An den Wochenendabenden, wenn eine neue Kunstausstellung eröffnete oder wenn auf der Dachterrasse ein Konzert stattfand, bildeten sich vor den Rolltreppen mitunter lange Schlangen: Ein Bild, das es in Kaufhäusern kaum noch gibt. Schon in den 1970ern verkaufte Karstadt hier Sportartikel. Der ursprünglich flache und grau-versteinerte Block wurde Ende der 1990er sogar umfassend ausgebaut: Vier Stockwerke kamen hinzu, die Fassade erhielt ihre markanten Glasscheiben – und auf dem Dach entstand eine runde Fläche für Sport: Schlittschuh, später Rollschuh und auch Basketball.
Auch skeptische Blicke
Allein: Erst der wachsende Onlinehandel und dann die Coronapandemie hatten dafür gesorgt, dass Karstadt das Sportgeschäft in Hamburg aufgegeben hat. In den vergangenen drei Jahren legten auf der Dachfläche deshalb DJs auf, Leute tanzten dazu oder warfen ihren Blick runter aufs imposante Dach der Hauptbahnhofshalle.
Es gibt aber auch skeptische Blicke auf das Jupiter: Bevor es mit dem nun endenden Konzept 2023 losging, hatte es zuvor schon für einige Monate eine Zwischennutzung in dem leer stehenden Kaufhaus gegeben. Engagiert war darin auch die Initiative Zentrum für Zukunft, ein Zusammenschluss mehrerer Gruppen, die hamburgweit oder in einzelnen Vierteln an einer linken, unkommerziellen Stadtentwicklung arbeiten.
Auch der Aktivist Marco Hosemann, der seit Kurzem für die Linke auch in der Bürgerschaft sitzt, war darin aktiv. „In der ersten Phase gab es viel weniger kommerzialisierte Zwischennutzungen“, sagt er – in einer Etage etwa wurden wöchentlich Spielabende kostenlos organisiert. „Jetzt kann man da gegen Geld Flüge mit einer Drohne buchen“, beklagt er. Auch eine Anlaufstelle für Obdachlose war von den Aktivist:innen angedacht, doch als die Zwischennutzung zum Jupiter umfangreicher von der städtischen Kreativgesellschaft begleitet wurde, konnten sich die Aktivist:innen damit nicht durchsetzen. „Ich weine dem Ende also nicht allzu viele Tränen nach“, sagt Hosemann.

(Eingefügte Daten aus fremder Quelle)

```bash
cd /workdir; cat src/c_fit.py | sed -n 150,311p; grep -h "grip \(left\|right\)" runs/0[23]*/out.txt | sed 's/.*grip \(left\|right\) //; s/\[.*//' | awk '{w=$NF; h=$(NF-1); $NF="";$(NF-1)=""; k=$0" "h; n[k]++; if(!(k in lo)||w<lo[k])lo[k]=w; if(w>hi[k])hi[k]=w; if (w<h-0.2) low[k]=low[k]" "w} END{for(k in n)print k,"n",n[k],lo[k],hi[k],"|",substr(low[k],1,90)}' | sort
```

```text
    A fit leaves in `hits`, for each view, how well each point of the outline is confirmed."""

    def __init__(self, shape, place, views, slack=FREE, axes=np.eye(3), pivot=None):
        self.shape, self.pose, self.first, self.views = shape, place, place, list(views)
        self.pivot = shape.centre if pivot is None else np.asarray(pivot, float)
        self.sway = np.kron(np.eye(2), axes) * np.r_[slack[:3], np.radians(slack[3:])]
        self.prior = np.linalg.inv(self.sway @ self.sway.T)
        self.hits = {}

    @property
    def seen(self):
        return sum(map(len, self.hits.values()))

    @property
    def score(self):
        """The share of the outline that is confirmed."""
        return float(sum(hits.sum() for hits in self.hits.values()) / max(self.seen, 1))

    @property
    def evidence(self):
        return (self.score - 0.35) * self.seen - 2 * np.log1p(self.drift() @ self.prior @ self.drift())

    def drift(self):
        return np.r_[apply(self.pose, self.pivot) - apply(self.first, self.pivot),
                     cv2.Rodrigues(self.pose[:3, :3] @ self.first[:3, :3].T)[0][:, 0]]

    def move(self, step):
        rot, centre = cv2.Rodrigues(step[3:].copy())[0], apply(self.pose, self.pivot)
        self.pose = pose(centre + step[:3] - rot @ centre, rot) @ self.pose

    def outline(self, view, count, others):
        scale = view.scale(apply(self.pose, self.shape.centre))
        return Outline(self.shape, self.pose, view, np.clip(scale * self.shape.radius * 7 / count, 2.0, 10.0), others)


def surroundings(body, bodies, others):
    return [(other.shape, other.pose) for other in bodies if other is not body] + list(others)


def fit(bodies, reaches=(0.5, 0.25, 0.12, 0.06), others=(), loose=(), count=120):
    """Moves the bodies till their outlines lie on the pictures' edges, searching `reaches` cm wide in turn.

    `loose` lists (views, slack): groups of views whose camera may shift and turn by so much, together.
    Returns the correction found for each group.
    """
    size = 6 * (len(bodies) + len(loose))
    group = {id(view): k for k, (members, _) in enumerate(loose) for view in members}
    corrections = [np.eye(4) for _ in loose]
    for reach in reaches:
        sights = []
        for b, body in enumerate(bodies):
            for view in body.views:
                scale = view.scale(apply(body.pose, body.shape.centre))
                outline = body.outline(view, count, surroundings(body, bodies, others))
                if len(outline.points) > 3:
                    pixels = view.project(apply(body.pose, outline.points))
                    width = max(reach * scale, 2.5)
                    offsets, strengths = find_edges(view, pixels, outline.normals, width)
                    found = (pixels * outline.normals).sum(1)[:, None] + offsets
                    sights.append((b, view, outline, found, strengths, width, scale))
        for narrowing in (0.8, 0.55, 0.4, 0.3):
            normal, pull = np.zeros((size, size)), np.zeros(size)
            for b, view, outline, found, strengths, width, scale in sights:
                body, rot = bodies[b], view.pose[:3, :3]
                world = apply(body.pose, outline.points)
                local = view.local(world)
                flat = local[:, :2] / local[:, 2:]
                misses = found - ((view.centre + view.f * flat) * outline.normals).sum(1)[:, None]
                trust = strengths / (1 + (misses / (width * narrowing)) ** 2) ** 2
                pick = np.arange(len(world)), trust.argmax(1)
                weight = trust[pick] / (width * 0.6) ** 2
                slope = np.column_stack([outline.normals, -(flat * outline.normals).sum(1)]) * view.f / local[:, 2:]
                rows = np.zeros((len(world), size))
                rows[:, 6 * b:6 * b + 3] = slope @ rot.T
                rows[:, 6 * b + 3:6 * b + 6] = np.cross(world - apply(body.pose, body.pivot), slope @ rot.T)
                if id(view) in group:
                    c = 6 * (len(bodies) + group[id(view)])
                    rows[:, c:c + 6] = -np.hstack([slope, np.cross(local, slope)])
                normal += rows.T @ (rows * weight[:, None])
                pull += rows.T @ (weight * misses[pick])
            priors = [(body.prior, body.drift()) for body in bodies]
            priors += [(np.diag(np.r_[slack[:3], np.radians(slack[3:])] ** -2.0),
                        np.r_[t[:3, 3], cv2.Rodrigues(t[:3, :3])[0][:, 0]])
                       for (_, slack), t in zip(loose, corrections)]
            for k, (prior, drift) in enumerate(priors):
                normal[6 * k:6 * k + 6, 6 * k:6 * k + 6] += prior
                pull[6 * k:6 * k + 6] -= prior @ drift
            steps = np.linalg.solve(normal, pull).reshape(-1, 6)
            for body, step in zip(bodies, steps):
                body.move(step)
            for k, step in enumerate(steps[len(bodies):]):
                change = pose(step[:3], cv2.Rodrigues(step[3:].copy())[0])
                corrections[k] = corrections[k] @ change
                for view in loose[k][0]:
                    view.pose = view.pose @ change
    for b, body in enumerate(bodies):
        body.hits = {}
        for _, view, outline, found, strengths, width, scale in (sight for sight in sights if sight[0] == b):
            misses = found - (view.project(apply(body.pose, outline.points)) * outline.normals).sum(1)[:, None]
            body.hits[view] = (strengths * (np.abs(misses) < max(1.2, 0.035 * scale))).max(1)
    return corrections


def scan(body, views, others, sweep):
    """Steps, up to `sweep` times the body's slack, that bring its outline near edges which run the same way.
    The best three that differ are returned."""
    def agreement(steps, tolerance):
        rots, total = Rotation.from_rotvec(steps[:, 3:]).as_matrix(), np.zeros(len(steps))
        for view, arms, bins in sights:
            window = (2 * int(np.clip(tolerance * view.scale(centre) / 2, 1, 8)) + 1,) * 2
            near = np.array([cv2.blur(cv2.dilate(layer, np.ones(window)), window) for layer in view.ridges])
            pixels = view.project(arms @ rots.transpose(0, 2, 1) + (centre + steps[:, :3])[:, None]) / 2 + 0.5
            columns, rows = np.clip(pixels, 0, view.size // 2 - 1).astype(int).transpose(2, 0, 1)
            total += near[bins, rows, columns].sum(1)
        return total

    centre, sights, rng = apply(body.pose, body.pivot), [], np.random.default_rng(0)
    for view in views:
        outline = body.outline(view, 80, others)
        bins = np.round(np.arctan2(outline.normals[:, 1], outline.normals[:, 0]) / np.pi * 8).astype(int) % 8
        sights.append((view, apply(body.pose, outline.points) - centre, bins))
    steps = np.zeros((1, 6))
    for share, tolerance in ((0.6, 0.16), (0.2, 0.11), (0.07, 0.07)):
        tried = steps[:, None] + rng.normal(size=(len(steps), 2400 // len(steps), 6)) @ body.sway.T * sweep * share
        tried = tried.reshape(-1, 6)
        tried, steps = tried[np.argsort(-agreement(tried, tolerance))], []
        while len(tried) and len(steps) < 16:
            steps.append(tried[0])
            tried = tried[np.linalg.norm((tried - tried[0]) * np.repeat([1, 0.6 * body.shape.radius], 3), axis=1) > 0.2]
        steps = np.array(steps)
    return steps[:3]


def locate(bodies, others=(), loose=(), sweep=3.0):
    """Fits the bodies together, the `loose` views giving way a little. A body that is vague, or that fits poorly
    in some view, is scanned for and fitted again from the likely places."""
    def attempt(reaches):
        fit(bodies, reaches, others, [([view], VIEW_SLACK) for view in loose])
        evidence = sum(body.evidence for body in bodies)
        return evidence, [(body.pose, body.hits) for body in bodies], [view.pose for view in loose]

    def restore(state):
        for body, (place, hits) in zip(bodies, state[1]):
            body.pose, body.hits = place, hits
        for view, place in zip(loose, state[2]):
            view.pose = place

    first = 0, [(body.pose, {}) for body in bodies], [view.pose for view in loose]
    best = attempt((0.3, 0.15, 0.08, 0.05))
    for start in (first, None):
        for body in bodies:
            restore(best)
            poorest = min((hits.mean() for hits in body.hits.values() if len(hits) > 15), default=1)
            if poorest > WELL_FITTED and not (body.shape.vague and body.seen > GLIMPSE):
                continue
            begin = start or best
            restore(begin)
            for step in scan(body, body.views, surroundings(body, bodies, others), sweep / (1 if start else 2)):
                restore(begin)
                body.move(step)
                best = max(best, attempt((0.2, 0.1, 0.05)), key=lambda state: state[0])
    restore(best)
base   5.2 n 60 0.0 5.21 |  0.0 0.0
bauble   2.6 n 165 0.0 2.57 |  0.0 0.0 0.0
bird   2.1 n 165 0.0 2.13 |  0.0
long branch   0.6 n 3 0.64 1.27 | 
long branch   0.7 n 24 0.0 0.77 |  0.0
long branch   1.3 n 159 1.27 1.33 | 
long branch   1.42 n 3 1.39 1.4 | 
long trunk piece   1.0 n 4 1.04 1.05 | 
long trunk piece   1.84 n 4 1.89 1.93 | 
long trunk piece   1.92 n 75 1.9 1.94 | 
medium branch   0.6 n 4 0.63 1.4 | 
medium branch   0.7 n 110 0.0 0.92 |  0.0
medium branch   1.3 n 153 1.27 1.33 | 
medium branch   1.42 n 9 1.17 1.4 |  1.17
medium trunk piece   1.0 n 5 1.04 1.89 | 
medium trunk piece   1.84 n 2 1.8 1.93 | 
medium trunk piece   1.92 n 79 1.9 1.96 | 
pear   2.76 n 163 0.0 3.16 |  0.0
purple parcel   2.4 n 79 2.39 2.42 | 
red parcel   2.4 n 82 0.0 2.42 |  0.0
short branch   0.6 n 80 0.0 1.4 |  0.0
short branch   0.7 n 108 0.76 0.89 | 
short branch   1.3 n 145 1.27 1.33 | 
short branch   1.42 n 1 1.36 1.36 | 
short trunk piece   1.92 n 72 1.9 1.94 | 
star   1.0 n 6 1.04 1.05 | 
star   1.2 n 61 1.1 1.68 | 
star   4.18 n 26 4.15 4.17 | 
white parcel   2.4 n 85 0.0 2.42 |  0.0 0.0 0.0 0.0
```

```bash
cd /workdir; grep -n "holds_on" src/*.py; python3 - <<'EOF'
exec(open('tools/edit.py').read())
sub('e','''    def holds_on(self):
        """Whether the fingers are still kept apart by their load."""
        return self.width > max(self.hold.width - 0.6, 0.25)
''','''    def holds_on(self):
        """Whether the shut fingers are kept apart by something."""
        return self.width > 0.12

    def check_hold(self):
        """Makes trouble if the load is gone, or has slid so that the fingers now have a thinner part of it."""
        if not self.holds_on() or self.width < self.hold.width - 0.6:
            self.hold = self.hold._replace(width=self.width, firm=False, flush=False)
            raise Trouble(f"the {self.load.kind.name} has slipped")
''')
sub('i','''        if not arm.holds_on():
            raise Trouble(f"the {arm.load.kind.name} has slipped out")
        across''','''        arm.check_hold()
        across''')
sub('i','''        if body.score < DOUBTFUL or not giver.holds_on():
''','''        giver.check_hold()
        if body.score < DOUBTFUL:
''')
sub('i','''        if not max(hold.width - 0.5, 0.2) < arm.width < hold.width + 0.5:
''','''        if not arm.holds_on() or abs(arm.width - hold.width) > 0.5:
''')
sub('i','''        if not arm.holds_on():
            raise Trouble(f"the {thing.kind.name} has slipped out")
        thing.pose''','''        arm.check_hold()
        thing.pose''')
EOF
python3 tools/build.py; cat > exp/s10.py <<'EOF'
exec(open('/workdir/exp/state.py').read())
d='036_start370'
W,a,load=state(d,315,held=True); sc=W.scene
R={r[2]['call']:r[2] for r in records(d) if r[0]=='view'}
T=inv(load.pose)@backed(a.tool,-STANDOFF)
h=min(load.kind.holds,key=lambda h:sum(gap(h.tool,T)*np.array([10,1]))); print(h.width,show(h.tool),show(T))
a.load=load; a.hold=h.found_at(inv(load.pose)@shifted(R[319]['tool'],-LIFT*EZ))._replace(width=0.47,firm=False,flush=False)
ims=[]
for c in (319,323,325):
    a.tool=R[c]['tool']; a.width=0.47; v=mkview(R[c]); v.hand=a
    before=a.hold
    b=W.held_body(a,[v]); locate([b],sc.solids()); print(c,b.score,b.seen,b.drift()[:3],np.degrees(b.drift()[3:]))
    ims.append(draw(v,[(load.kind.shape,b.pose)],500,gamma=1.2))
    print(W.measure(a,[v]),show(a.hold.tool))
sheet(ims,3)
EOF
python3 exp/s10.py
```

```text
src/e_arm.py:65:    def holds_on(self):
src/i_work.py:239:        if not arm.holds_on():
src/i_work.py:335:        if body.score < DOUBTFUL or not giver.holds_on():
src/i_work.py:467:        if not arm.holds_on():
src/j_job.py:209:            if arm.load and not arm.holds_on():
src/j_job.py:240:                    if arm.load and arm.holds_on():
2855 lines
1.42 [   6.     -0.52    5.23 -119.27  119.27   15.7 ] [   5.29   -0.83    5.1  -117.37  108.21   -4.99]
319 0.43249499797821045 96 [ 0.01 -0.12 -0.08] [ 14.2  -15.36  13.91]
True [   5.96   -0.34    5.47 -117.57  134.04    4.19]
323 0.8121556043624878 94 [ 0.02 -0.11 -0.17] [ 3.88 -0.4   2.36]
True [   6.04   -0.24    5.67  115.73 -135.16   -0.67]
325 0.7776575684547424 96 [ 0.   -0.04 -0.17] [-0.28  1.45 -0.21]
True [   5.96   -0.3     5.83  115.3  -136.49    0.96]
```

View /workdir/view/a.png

In Harburg zieht das Museum ins Kaufhaus
Aber: Wäre das nicht, trotzdem, die Zukunft für zunehmend öde Innenstädte? Schließlich gibt es in deutschen Innenstädten eine ganze Reihe früherer Kaufhäuser, deren riesige Verkaufsflächen um die Rolltreppen verwaist sind, wo verklebte Fensterscheiben den Blick darauf verhindern. „Unser Konzept war explizit als Zwischennutzung gedacht, in der mit wenig Geld viel improvisiert wurde“, sagt Wolframm. Für eine begrenzte Zeit sei es akzeptabel, dass man vom Café im Erdgeschoss in den fünften Stock fahren muss, um zur Toilette zu kommen. Wolle man ein Kaufhaus langfristig umfunktionieren, wären teure Umbauten nötig. „Dann wäre es ein anderes, aber mögliches Konzept“, sagt Wolframm.
In einem anderen früheren Karstadt-Kaufhaus in Hamburg wird genau dieses Konzept verfolgt: Da hat die Stadt von ihrem Vorkaufsrecht Gebrauch gemacht und das Grundstück im südlich der Elbe gelegenen Harburg erworben – um „eine gelingende Quartiersentwicklung in der Harburger Innenstadt“ zu gewährleisten, wie sich die regierende SPD freute. Seit Februar ist das Archäologische Museum Hamburg und Stadtmuseum Harburg im einstigen Kaufhaus untergebracht. Der Eintritt dort ist frei, sodass das einstige Kaufhaus zu einem „kulturellen Anlaufpunkt in zentraler Lage“ wird und das umliegende und in Teilen ebenso von Leerständen betroffene Quartier wiederbelebt wird, wie die Stadt hofft.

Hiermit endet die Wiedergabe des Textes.